The bluster in the air today is making it start to feel more like winter than the middle of fall, though plenty of the trees still have their leaves in brilliant reds and oranges and yellows all around. The cold hasn't seemed to bother Ophelia much; in the backyard of one of the mansions the goat is winning the milk crate challenge, perched atop a pyramid of the things with a flesh-toned prosthetic arm dangling from her mouth.

At the bottom of the pyramid, the presumptive owner of this arm doesn't seem all that fussed to be missing it; DJ (bundled warm against the weather in a fleece-lined flannel, thick chore jacket, charcoal scarf and hat) is looking up at the goat with brows raised. "Oh," comes very mildly, "that's why I couldn't find that."

Sera eyeing one of the trees in the yard speculatively, then the fence beside it, then the milk crates under Ophelia.

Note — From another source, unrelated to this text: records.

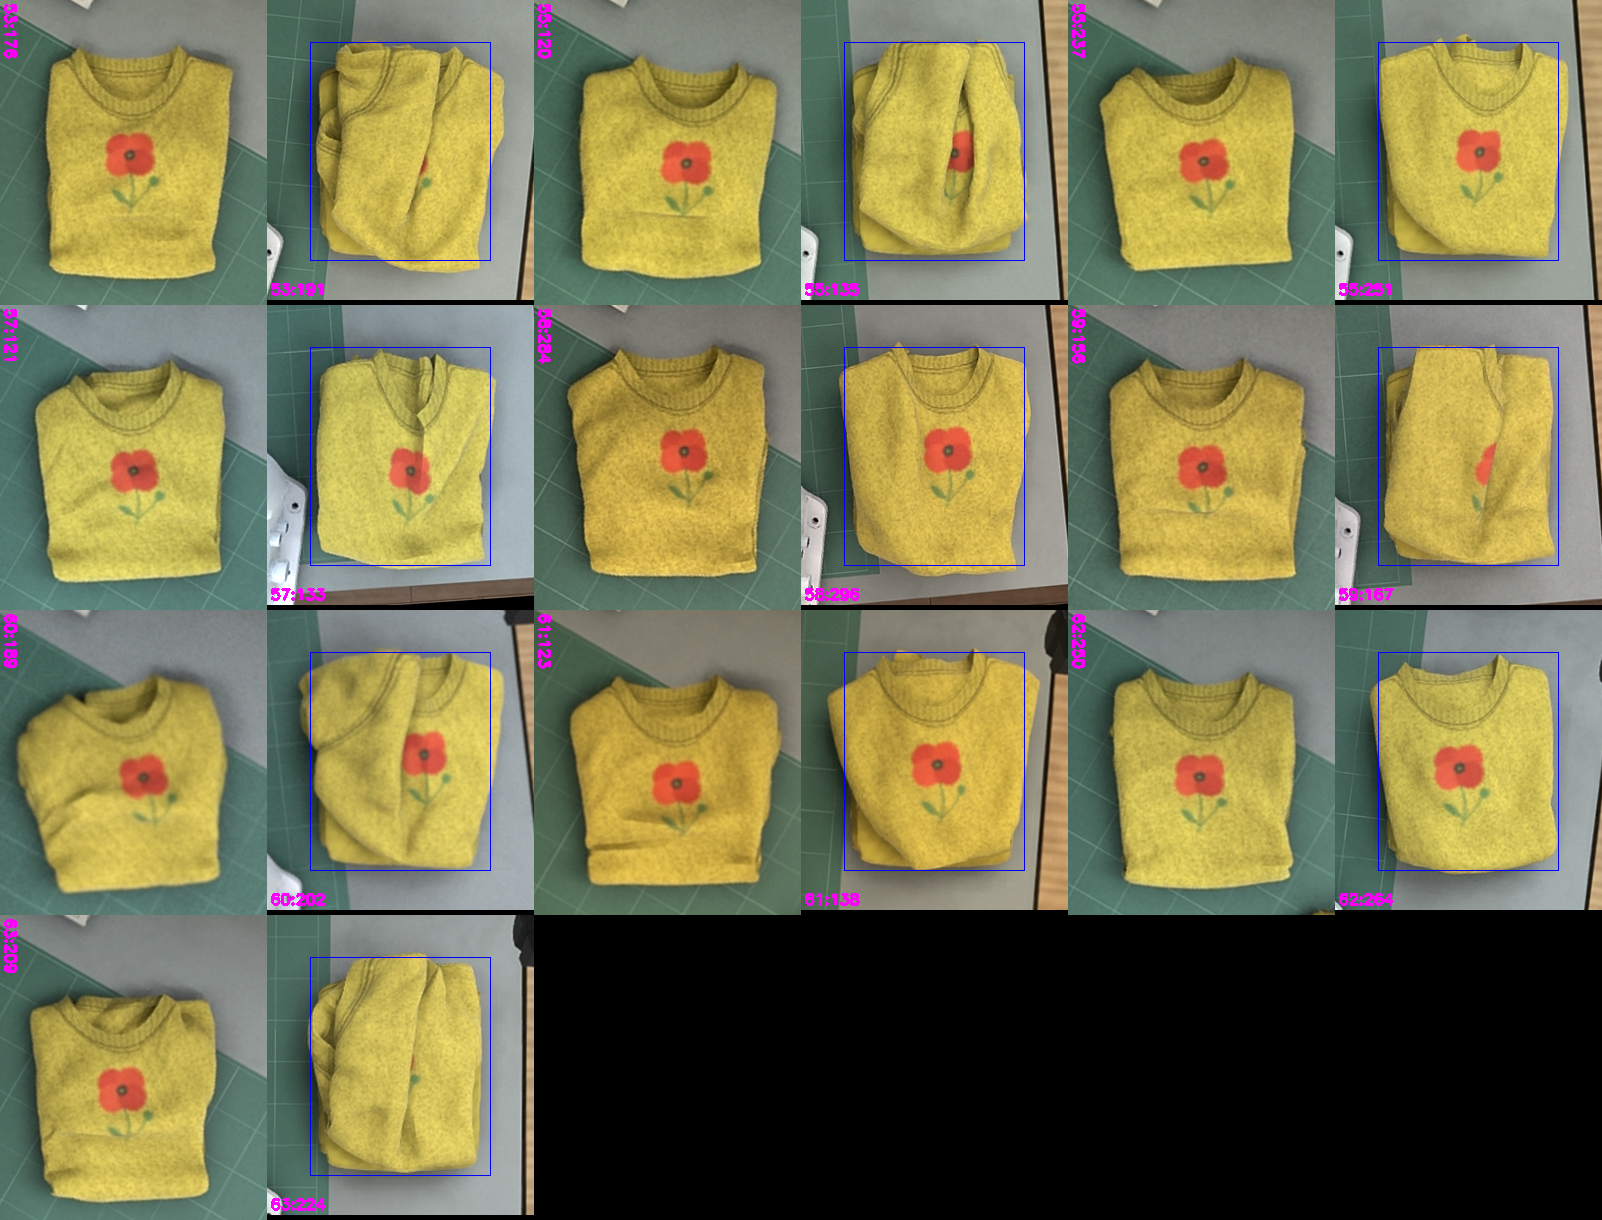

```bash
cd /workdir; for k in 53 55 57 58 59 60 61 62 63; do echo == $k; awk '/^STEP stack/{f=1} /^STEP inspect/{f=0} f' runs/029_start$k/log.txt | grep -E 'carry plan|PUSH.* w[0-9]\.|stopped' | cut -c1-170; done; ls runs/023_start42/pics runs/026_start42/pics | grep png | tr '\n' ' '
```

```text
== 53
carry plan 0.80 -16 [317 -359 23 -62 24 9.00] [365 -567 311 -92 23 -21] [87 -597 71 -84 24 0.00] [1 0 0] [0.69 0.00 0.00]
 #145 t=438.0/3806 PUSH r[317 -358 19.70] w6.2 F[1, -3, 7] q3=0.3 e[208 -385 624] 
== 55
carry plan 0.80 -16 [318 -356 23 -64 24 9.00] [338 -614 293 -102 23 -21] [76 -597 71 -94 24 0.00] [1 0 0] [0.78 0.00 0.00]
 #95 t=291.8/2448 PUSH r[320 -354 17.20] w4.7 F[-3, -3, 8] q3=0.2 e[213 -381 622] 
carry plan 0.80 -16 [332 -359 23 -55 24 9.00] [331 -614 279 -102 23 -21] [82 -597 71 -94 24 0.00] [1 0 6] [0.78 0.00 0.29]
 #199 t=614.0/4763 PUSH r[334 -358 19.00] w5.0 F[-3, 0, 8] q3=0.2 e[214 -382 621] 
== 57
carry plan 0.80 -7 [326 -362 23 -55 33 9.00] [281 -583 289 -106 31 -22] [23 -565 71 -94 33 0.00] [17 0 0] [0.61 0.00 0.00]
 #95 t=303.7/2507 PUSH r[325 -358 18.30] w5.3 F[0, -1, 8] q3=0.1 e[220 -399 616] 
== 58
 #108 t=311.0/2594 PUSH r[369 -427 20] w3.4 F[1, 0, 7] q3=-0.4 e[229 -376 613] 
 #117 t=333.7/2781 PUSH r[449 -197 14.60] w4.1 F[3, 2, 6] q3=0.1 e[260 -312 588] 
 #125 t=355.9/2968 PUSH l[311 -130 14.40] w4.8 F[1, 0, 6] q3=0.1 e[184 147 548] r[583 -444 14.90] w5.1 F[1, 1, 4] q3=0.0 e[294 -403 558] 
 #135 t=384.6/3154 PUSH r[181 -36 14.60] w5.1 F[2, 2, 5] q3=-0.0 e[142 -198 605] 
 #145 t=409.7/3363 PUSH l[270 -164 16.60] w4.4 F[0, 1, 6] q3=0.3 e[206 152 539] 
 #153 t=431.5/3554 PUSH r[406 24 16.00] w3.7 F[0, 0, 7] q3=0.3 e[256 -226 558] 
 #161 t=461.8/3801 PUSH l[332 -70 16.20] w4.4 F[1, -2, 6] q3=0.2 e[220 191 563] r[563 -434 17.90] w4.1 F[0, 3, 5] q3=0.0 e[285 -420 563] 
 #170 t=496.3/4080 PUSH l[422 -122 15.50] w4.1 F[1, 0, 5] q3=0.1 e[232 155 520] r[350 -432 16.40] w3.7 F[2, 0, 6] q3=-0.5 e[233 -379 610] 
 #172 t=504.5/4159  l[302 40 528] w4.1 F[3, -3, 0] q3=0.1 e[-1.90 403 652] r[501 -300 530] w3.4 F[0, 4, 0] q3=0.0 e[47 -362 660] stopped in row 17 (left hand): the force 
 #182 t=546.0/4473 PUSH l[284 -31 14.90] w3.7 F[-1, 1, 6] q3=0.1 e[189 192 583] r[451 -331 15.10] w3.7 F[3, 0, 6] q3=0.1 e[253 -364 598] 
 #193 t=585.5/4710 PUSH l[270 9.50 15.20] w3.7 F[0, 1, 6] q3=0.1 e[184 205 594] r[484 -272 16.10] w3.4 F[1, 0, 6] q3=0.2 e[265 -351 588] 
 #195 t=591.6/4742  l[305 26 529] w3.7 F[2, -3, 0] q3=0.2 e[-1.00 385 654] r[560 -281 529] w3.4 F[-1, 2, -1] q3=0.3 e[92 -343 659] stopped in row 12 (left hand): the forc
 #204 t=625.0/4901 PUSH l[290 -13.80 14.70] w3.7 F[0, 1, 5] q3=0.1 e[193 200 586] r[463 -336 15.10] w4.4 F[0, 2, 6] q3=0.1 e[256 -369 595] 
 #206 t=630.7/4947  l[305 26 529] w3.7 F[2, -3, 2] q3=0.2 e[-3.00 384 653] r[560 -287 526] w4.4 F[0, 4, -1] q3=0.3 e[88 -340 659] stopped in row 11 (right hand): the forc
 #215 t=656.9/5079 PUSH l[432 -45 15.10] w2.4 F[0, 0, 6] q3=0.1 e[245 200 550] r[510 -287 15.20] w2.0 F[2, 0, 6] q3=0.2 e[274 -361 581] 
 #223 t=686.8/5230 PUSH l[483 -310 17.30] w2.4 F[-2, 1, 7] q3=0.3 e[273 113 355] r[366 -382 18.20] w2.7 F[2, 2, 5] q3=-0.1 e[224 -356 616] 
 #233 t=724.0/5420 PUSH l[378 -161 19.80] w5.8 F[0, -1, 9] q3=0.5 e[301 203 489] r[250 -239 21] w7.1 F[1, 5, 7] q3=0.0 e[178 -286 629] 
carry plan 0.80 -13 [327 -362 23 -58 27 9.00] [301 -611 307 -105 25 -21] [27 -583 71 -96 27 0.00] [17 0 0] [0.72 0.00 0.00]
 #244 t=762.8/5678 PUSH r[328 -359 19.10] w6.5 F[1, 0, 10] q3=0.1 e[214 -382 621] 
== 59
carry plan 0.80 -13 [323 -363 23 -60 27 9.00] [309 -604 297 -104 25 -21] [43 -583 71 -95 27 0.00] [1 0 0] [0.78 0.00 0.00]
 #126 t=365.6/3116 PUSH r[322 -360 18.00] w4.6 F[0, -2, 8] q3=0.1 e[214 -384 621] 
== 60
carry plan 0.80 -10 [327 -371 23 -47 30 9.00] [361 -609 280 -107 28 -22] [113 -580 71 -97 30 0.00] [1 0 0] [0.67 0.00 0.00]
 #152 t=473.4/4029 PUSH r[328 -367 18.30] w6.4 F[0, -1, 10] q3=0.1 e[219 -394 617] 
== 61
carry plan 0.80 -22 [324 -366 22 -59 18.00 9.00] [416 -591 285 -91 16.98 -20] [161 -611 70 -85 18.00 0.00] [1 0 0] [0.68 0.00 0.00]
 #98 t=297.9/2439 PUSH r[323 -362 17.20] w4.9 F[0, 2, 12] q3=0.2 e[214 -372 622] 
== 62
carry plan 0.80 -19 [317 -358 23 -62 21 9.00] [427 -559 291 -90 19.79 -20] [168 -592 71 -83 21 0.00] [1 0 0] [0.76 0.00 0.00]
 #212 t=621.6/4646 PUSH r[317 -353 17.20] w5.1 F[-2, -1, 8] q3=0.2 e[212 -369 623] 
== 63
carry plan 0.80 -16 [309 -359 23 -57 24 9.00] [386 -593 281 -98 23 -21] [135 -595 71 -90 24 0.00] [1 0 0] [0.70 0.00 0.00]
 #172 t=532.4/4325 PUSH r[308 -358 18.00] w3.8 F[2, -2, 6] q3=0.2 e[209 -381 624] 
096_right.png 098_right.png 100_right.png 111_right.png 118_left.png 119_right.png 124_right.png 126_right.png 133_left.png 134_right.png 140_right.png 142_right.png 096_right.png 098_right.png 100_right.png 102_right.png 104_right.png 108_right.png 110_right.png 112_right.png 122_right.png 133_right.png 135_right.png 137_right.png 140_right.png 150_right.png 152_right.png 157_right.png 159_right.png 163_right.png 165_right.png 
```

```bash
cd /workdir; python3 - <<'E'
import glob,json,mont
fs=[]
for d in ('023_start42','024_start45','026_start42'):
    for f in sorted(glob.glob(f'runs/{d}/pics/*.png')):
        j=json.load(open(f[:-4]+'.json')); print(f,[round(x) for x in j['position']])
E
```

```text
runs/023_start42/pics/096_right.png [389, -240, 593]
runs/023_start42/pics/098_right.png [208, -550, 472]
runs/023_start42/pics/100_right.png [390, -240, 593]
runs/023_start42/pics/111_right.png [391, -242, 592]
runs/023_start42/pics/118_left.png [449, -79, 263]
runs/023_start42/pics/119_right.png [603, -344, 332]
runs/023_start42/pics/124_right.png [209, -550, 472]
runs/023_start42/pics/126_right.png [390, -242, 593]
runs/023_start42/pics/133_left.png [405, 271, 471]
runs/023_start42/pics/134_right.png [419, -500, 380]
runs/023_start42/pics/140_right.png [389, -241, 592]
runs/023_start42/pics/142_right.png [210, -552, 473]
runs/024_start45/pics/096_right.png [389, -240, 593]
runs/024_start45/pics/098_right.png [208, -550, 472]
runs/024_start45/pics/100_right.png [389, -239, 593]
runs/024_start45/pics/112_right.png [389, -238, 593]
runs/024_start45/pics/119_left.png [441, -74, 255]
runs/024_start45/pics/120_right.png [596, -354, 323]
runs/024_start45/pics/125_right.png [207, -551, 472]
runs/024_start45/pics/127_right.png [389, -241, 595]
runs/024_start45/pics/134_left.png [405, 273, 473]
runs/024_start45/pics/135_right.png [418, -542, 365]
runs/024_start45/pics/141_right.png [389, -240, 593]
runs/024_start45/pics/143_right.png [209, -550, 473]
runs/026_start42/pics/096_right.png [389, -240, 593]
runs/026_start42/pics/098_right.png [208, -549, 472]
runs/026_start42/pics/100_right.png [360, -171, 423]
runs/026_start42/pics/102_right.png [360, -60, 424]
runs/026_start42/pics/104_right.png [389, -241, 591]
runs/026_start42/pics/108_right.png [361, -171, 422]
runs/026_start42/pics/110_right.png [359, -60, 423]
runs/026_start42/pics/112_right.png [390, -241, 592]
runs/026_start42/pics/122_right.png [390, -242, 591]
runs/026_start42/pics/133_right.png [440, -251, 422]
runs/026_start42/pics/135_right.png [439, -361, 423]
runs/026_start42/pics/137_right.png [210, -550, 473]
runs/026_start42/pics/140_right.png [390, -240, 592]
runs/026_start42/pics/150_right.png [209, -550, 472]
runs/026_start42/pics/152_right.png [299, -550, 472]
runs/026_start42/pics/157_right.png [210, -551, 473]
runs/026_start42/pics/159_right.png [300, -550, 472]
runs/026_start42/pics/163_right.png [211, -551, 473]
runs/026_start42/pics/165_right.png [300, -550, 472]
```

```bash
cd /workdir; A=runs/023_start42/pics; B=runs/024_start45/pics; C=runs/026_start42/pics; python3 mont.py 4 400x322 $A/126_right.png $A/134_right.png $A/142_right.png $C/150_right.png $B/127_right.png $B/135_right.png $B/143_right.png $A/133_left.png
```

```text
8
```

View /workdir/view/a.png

Then does a double-take on the last. "Better be careful," she warns DJ, her voice solemn, though she cannot conceal the mirth that trickles out through her powers, "she's armed." The teen looks plenty warm in a forest green duffel coat, unbuttoned at the moment, over a flannel in red, purple, and blue plaid, flare leg jeans, and brown lace-up boots. She wanders back toward DJ, the wash of her curiosity strong enough to overcome her diffidence and, presumably, to put tree-climbing on the back burner. "Does it help much?" She waves a hand at the prosthesis currently serving as goat chew toy.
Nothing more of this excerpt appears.